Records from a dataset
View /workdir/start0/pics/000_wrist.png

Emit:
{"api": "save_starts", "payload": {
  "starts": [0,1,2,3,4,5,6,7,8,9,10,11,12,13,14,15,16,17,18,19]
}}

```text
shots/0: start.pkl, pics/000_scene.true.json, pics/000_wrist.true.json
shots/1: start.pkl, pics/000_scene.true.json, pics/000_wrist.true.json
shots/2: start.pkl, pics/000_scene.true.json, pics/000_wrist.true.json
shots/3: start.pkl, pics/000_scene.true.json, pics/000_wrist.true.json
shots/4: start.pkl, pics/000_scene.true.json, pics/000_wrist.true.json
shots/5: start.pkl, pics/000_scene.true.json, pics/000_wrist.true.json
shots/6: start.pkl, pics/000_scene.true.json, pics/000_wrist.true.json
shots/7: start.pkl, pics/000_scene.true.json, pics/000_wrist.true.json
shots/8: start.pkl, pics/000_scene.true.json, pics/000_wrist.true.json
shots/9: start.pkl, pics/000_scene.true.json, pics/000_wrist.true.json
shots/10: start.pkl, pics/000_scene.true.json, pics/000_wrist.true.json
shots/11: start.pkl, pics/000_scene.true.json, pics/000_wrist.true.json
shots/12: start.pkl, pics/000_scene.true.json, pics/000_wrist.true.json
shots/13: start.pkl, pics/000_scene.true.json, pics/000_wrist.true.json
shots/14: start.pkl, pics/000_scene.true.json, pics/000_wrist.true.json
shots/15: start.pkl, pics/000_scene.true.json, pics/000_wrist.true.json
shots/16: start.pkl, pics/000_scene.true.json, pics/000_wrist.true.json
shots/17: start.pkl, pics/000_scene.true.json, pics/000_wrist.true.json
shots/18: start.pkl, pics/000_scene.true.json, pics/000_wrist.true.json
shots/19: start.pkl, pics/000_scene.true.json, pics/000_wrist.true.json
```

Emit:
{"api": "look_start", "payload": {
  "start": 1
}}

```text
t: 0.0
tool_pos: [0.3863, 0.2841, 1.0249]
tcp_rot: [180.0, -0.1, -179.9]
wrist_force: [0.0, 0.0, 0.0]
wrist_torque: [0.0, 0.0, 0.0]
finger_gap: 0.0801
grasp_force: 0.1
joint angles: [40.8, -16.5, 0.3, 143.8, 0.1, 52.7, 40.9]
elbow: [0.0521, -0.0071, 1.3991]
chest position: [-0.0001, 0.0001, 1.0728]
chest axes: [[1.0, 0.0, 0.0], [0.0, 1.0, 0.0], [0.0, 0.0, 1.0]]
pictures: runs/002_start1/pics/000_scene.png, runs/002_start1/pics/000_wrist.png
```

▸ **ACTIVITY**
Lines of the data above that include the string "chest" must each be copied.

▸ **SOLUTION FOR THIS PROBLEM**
chest position: [-0.0001, 0.0001, 1.0728]
chest axes: [[1.0, 0.0, 0.0], [0.0, 1.0, 0.0], [0.0, 0.0, 1.0]]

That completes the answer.